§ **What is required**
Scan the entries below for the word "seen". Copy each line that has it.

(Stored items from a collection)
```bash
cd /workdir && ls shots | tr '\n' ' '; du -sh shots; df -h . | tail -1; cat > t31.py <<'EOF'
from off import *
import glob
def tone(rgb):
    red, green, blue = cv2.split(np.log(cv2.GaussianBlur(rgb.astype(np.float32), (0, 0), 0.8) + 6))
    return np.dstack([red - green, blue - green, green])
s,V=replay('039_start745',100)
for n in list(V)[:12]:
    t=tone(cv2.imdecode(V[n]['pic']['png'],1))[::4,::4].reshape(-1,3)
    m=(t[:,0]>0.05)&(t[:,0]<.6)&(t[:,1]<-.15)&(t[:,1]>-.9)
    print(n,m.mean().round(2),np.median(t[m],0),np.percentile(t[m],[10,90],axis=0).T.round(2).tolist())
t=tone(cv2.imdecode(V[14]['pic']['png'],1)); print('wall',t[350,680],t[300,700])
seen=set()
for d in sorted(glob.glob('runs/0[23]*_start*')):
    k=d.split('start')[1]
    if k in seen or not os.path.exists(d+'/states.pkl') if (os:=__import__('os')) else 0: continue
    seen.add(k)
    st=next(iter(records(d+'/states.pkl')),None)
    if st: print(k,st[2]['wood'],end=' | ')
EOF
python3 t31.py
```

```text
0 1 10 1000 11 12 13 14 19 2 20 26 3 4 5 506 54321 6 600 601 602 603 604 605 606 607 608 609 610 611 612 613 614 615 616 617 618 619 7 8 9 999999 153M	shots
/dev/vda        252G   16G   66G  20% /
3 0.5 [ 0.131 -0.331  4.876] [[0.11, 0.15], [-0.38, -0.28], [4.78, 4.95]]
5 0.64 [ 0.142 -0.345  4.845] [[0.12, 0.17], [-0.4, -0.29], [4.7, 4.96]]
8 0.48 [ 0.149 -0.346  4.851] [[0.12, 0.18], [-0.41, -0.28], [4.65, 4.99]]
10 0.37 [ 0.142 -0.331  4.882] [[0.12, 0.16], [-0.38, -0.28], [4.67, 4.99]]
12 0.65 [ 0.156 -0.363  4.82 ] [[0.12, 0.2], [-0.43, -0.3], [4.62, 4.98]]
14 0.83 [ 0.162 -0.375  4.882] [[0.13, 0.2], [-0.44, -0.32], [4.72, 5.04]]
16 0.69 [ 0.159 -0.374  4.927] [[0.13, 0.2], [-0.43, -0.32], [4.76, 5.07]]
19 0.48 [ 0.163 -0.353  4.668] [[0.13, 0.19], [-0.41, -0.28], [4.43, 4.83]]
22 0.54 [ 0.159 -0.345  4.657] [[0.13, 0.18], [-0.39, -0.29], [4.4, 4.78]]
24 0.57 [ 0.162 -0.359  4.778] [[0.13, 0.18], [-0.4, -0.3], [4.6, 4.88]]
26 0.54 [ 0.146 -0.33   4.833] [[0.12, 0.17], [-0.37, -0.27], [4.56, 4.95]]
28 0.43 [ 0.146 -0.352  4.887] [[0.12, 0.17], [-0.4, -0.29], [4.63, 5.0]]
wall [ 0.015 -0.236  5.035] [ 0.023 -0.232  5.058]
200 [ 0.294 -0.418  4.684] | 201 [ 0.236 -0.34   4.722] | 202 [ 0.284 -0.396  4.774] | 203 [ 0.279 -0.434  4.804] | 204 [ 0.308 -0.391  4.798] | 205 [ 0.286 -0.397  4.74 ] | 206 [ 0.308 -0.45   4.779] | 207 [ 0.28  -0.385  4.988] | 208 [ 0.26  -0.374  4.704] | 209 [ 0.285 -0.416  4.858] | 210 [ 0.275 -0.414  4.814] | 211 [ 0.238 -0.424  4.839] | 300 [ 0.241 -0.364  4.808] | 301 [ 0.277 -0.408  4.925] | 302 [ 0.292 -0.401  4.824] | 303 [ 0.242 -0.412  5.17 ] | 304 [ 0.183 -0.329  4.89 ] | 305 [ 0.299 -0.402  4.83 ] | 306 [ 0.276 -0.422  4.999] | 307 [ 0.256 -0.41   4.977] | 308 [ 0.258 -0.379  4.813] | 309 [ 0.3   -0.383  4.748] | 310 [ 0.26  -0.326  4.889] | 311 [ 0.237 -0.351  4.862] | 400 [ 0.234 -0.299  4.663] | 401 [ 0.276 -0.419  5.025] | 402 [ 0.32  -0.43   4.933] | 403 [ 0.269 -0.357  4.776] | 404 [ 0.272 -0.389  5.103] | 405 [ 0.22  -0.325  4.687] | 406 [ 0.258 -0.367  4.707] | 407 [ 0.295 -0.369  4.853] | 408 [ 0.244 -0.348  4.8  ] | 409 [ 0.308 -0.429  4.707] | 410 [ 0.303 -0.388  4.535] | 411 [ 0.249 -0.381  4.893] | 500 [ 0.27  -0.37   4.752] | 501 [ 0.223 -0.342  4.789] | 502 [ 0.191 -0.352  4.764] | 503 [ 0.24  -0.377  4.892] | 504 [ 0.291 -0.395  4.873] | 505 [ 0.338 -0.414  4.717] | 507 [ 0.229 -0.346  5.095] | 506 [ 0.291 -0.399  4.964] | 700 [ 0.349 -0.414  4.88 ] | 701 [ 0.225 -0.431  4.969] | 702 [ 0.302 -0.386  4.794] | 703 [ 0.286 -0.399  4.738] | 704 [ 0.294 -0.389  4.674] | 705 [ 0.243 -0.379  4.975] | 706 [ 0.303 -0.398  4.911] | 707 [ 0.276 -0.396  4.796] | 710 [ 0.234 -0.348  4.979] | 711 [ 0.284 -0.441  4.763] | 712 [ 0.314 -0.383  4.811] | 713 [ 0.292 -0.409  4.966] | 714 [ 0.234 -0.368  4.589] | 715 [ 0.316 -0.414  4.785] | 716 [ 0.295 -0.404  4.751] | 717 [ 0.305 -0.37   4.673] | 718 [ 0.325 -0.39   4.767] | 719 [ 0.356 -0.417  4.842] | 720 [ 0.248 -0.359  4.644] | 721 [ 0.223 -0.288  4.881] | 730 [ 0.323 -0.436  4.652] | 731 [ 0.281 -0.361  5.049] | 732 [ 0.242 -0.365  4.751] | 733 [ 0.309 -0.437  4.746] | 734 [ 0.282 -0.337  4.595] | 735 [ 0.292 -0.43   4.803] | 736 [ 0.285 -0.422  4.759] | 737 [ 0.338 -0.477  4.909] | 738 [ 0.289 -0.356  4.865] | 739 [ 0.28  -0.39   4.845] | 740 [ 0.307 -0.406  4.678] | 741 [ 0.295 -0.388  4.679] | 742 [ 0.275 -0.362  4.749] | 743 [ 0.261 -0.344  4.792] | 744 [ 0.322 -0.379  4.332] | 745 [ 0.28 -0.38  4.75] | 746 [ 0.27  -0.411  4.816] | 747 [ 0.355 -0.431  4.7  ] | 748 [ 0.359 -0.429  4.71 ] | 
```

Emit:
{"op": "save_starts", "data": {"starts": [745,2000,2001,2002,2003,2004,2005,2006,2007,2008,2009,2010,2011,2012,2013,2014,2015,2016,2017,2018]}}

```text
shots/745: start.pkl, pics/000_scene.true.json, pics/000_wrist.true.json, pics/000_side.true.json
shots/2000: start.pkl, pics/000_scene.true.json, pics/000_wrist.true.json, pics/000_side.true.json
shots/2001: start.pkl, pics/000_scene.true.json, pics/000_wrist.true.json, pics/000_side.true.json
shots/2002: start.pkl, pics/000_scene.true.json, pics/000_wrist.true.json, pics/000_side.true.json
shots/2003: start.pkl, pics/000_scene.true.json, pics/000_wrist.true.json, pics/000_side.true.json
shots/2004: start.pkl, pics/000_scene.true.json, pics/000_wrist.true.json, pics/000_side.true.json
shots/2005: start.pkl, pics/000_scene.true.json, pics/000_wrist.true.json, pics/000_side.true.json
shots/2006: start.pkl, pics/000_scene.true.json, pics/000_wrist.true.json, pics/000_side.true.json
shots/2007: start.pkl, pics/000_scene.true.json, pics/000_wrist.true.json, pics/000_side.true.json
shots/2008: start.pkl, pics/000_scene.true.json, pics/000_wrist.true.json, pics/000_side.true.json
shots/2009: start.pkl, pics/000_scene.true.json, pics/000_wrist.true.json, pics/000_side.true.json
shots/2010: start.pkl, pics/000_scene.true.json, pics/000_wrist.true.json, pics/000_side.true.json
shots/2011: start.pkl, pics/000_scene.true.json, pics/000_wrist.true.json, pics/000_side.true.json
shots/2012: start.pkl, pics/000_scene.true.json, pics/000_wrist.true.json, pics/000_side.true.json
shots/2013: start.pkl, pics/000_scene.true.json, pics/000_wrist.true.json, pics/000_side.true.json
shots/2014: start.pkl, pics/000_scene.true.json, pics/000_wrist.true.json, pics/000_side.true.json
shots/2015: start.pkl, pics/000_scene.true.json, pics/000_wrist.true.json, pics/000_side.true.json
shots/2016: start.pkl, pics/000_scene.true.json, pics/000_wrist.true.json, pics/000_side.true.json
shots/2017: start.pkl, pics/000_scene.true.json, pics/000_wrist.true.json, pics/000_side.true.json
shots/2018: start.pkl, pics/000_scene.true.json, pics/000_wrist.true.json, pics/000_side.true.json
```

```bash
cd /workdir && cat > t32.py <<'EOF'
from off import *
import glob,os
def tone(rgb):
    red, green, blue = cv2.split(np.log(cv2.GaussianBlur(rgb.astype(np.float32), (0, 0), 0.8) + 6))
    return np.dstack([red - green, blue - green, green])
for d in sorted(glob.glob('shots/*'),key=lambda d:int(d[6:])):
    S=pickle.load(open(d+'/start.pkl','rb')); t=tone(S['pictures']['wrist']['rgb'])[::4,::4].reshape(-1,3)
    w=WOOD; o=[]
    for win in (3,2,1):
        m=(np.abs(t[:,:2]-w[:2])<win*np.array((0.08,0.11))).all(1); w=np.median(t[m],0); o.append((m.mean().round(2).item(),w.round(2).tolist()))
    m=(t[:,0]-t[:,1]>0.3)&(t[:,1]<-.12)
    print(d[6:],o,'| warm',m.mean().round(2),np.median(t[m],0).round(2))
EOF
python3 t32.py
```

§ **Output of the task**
seen=set()
    if k in seen or not os.path.exists(d+'/states.pkl') if (os:=__import__('os')) else 0: continue
    seen.add(k)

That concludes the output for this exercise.